On Mon, Oct 26, 2015 at 01:22:16PM -0400, Johannes Weiner wrote:
> On Thu, Oct 22, 2015 at 09:45:10PM +0300, Vladimir Davydov wrote:
> > Hi Johannes,
> > 
> > On Thu, Oct 22, 2015 at 12:21:28AM -0400, Johannes Weiner wrote:
> > ...
> > > Patch #5 adds accounting and tracking of socket memory to the unified
> > > hierarchy memory controller, as described above. It uses the existing
> > > per-cpu charge caches and triggers high limit reclaim asynchroneously.
> > > 
> > > Patch #8 uses the vmpressure extension to equalize pressure between
> > > the pages tracked natively by the VM and socket buffer pages. As the
> > > pool is shared, it makes sense that while natively tracked pages are
> > > under duress the network transmit windows are also not increased.
> > 
> > First of all, I've no experience in networking, so I'm likely to be
> > mistaken. Nevertheless I beg to disagree that this patch set is a step
> > in the right direction. Here goes why.
> > 
> > I admit that your idea to get rid of explicit tcp window control knobs
> > and size it dynamically basing on memory pressure instead does sound
> > tempting, but I don't think it'd always work. The problem is that in
> > contrast to, say, dcache, we can't shrink tcp buffers AFAIU, we can only
> > stop growing them. Now suppose a system hasn't experienced memory
> > pressure for a while. If we don't have explicit tcp window limit, tcp
> > buffers on such a system might have eaten almost all available memory
> > (because of network load/problems). If a user workload that needs a
> > significant amount of memory is started suddenly then, the network code
> > will receive a notification and surely stop growing buffers, but all
> > those buffers accumulated won't disappear instantly. As a result, the
> > workload might be unable to find enough free memory and have no choice
> > but invoke OOM killer. This looks unexpected from the user POV.
> 
> I'm not getting rid of those knobs, I'm just reusing the old socket
> accounting infrastructure in an attempt to make the memory accounting
> feature useful to more people in cgroups v2 (unified hierarchy).
> 

My understanding is that in the meantime you effectively break the
existing per memcg tcp window control logic.

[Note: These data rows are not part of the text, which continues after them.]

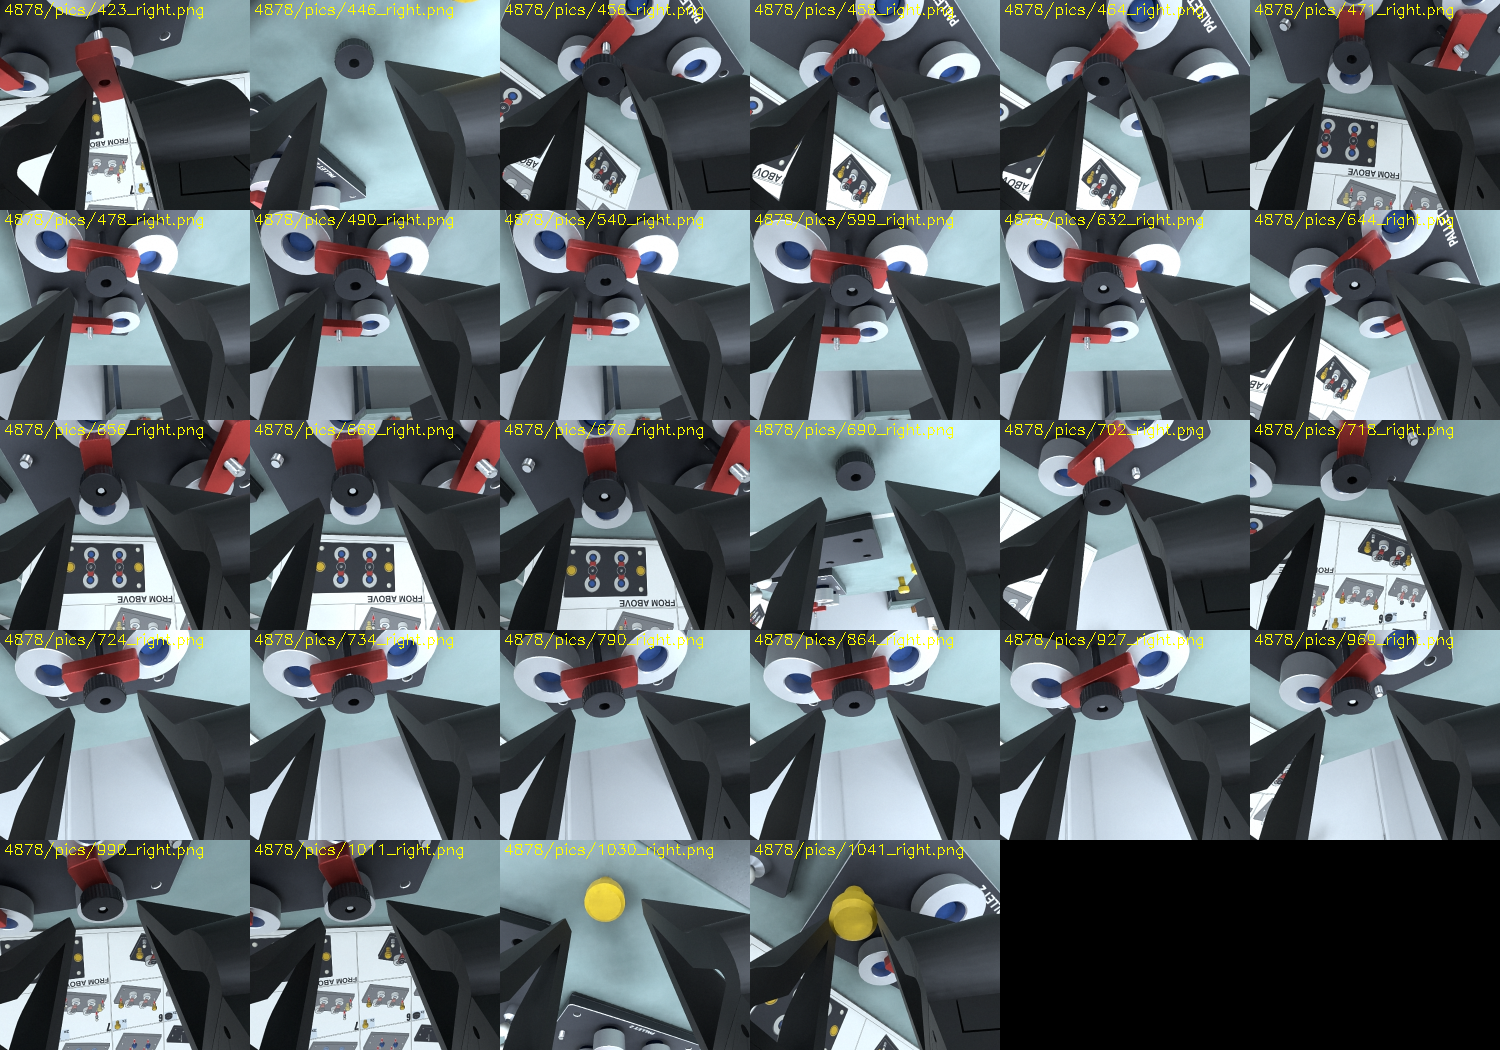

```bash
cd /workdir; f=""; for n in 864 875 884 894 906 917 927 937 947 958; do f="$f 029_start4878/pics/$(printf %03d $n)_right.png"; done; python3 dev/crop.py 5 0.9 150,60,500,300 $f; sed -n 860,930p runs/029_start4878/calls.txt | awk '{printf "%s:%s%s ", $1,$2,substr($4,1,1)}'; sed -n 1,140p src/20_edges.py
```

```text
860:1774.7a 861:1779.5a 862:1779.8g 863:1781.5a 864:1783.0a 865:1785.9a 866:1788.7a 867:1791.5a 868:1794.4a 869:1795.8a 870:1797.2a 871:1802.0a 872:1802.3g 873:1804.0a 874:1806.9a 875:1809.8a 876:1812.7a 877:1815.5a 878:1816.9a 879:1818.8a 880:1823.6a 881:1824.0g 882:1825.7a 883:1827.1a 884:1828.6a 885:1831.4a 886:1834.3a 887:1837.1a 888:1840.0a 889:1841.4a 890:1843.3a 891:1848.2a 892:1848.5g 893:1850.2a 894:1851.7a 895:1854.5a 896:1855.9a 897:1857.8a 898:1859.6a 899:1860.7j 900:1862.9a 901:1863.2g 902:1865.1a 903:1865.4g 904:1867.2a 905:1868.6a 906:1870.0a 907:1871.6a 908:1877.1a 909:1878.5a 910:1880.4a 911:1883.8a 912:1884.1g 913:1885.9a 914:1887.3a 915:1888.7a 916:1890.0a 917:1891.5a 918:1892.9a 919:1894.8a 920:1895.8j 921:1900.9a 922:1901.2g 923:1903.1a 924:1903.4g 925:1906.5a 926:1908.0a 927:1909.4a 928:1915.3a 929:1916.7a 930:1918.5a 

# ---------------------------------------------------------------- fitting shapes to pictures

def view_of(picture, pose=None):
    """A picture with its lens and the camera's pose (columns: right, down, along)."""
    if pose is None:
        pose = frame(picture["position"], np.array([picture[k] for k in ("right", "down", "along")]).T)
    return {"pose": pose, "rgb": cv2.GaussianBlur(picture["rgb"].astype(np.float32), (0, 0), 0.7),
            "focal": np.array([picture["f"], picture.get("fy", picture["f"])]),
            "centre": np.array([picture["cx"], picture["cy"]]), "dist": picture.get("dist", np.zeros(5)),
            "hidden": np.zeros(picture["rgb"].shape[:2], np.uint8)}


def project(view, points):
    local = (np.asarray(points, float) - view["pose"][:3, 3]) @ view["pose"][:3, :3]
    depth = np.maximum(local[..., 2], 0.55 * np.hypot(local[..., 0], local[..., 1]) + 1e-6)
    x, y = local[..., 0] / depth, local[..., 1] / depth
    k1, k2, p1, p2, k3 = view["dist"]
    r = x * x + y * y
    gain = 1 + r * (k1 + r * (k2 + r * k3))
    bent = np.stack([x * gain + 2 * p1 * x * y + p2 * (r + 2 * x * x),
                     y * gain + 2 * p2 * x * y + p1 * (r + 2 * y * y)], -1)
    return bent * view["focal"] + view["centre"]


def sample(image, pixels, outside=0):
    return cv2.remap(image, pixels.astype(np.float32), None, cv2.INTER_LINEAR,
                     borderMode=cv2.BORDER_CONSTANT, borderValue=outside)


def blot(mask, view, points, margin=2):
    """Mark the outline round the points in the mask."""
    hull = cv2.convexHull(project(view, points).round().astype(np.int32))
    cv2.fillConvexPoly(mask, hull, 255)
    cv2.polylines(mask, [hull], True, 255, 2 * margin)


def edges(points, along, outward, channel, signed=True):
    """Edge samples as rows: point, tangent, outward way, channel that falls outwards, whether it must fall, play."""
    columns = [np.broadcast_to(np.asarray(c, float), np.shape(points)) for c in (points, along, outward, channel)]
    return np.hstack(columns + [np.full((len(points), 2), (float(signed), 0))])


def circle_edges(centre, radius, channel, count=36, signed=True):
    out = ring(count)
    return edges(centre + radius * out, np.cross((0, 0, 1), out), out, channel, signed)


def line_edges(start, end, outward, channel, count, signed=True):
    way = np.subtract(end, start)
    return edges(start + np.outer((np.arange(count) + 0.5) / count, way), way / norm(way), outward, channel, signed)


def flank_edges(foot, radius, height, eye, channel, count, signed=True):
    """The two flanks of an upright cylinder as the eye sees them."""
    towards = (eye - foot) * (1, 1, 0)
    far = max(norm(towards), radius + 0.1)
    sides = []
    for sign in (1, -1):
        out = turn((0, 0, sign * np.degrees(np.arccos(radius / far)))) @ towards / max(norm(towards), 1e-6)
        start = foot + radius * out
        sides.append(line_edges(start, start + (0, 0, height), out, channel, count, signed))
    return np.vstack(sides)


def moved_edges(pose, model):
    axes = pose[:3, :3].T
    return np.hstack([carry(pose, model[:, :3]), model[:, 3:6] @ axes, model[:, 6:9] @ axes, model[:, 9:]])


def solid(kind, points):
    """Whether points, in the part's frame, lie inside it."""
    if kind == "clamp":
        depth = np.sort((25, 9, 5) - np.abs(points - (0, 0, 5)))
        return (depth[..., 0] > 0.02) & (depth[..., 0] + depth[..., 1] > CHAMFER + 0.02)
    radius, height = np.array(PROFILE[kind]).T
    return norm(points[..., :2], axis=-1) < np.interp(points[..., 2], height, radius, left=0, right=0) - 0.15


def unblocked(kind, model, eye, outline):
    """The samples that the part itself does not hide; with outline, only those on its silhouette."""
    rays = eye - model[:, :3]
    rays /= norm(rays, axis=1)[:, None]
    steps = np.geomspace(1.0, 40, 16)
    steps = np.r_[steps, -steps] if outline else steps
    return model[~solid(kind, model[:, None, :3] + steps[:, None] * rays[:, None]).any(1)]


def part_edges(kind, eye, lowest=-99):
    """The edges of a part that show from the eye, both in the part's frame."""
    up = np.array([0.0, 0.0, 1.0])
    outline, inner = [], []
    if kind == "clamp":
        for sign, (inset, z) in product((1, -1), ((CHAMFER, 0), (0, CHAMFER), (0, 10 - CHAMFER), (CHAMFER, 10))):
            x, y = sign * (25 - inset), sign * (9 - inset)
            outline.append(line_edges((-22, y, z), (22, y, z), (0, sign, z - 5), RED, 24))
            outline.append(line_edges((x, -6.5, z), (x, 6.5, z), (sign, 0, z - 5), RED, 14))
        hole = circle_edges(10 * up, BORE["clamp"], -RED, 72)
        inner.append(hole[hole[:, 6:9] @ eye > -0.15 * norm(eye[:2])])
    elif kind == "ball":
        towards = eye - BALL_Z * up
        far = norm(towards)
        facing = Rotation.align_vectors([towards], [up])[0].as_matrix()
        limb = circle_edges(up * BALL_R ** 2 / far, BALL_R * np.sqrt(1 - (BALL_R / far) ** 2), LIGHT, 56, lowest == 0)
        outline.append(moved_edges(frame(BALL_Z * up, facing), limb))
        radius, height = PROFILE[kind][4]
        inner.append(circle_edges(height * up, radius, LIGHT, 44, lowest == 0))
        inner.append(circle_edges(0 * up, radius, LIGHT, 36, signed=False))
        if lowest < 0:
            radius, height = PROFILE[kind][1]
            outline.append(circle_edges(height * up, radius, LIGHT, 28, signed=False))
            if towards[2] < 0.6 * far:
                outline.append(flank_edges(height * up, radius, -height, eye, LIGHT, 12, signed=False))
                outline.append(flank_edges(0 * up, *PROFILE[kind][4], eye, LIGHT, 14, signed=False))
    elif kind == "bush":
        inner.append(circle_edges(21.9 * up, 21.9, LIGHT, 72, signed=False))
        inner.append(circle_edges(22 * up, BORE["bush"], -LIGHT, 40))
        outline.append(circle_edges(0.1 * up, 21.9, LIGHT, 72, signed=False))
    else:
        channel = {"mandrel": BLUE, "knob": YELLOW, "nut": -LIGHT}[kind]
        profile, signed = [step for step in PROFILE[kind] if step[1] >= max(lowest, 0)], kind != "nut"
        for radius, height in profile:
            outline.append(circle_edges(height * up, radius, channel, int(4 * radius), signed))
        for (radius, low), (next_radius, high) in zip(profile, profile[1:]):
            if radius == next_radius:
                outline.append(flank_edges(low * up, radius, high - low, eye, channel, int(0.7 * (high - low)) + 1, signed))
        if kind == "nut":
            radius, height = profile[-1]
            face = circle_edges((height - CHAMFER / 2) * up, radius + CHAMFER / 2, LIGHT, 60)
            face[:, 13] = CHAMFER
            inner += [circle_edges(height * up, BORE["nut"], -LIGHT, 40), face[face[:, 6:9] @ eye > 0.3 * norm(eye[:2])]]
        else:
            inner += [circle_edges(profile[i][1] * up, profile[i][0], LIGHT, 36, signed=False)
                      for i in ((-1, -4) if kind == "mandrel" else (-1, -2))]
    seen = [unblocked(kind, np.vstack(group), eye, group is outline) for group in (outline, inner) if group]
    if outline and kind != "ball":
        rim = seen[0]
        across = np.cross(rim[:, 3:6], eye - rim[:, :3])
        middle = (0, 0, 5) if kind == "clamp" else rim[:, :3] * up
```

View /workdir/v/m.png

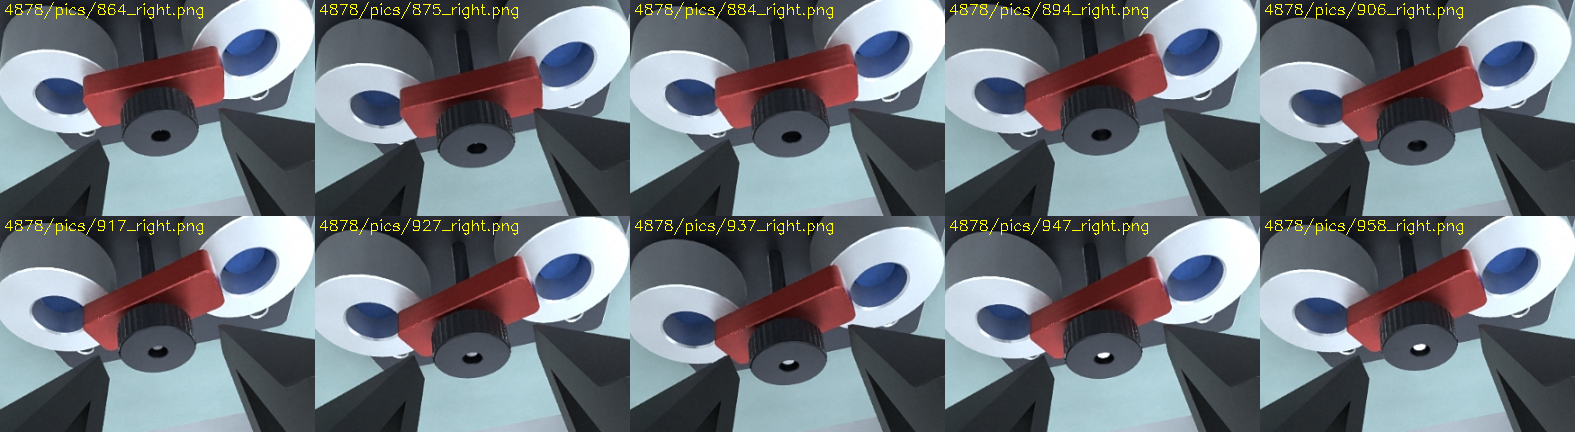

> We can always come back to think about per-cgroup tcp window limits in
> the unified hierarchy, my patches don't get in the way of this. I'm
> not removing the knobs in cgroups v1 and I'm not preventing them in v2.
> 
> But regardless of tcp window control, we need to account socket memory
> in the main memory accounting pool where pressure is shared (to the
> best of our abilities) between all accounted memory consumers.
> 

No objections to this point. However, I really don't like the idea to
charge tcp window size to memory.current instead of charging individual
pages consumed by the workload for storing socket buffers, because it is
inconsistent with what we have now. Can't we charge individual skb pages
as we do in case of other kmem allocations?

> From an interface standpoint alone, I don't think it's reasonable to
> ask users per default to limit different consumers on a case by case
> basis. I certainly have no problem with finetuning for scenarios you
> describe above, but with memory.current, memory.high, memory.max we
> are providing a generic interface to account and contain memory
> consumption of workloads. This has to include all major memory
> consumers to make semantical sense.

We can propose a reasonable default as we do in the global case.

> 
> But also, there are people right now for whom the socket buffers cause
> system OOM, but the existing memcg's hard tcp window limitq that
> exists absolutely wrecks network performance for them. It's not usable
> the way it is. It'd be much better to have the socket buffers exert
> pressure on the shared pool, and then propagate the overall pressure
> back to individual consumers with reclaim, shrinkers, vmpressure etc.
> 

This might or might not work. I'm not an expert to judge. But if you do
this only for memcg leaving the global case as it is, networking people
won't budge IMO. So could you please start such a major rework from the
global case? Could you please try to deprecate the tcp window limits not
only in the legacy memcg hierarchy, but also system-wide in order to
attract attention of networking experts?